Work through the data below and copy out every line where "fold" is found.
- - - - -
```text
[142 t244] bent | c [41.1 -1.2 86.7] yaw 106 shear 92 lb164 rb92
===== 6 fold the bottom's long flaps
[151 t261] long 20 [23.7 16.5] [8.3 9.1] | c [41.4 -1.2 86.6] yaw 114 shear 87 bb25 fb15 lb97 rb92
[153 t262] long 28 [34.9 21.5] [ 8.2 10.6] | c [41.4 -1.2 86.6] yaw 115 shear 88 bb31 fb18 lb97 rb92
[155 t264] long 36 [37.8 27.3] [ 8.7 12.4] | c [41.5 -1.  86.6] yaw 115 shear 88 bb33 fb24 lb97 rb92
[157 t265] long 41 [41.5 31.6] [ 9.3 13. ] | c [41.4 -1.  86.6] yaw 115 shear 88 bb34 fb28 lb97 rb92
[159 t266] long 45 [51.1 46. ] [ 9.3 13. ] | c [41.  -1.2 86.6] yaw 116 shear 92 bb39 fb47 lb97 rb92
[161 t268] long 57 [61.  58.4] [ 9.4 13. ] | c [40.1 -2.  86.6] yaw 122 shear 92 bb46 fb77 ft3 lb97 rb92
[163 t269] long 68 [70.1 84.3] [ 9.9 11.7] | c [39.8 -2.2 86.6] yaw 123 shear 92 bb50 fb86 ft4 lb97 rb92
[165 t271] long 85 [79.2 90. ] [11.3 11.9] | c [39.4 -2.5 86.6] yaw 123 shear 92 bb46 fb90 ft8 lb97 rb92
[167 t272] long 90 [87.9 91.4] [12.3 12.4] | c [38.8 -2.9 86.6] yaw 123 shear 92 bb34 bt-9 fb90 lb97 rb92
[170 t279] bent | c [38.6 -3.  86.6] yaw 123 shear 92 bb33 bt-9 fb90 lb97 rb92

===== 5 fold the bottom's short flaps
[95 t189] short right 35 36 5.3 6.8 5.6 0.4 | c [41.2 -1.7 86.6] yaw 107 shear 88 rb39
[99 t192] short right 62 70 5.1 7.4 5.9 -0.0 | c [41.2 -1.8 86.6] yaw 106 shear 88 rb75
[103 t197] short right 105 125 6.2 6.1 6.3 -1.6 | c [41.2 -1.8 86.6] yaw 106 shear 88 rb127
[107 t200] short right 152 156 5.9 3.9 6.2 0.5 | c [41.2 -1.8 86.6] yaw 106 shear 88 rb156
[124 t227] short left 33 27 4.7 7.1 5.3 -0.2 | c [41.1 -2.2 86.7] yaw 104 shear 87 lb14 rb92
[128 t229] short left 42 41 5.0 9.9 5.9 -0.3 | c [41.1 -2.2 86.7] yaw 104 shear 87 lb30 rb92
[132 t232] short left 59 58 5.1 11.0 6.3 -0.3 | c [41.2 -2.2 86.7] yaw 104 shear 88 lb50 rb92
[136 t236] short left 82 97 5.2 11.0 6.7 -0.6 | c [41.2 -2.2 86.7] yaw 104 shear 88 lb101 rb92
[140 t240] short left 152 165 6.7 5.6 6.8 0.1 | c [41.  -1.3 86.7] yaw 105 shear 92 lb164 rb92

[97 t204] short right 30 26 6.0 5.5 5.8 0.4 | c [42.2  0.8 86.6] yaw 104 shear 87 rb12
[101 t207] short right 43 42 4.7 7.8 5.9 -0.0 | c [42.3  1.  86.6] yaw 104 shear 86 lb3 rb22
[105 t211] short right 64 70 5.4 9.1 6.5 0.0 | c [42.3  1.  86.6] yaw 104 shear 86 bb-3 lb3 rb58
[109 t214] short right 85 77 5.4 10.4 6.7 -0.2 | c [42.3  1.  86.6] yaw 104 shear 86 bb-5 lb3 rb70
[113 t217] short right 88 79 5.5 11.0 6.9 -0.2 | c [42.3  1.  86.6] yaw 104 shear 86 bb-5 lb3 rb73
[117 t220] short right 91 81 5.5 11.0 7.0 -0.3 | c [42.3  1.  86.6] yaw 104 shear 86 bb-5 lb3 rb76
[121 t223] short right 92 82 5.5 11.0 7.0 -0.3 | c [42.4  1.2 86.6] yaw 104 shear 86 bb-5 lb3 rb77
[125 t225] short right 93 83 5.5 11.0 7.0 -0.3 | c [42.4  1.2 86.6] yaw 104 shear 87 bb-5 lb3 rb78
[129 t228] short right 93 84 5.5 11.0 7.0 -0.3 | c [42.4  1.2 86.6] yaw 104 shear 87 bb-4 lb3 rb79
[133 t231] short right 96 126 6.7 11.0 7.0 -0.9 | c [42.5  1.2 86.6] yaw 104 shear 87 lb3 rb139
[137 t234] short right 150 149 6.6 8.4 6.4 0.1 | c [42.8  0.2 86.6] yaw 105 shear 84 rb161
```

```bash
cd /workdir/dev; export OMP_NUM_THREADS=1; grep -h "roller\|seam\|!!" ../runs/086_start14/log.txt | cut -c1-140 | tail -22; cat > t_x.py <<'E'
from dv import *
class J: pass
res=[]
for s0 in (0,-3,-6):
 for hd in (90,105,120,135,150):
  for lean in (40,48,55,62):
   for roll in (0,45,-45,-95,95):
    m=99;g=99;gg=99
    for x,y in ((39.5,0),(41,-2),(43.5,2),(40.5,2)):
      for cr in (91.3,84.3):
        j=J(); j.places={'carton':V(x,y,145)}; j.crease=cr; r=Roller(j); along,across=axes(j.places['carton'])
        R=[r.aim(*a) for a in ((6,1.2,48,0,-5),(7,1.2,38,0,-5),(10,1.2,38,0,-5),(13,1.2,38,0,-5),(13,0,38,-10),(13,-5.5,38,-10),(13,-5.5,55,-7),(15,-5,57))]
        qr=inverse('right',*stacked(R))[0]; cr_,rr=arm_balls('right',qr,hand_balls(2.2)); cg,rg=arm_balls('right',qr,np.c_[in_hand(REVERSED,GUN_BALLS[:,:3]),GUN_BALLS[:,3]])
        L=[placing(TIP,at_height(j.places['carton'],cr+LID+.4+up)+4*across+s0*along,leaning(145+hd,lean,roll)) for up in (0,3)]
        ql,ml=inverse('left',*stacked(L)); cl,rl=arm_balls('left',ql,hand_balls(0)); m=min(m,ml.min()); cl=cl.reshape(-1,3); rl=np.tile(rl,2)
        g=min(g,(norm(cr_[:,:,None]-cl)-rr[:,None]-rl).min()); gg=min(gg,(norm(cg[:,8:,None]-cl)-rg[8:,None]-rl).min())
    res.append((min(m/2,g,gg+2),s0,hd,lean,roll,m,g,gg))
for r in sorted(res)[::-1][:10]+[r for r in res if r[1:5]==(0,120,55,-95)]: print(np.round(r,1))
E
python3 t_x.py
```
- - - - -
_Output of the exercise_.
===== 6 fold the bottom's long flaps
===== 5 fold the bottom's short flaps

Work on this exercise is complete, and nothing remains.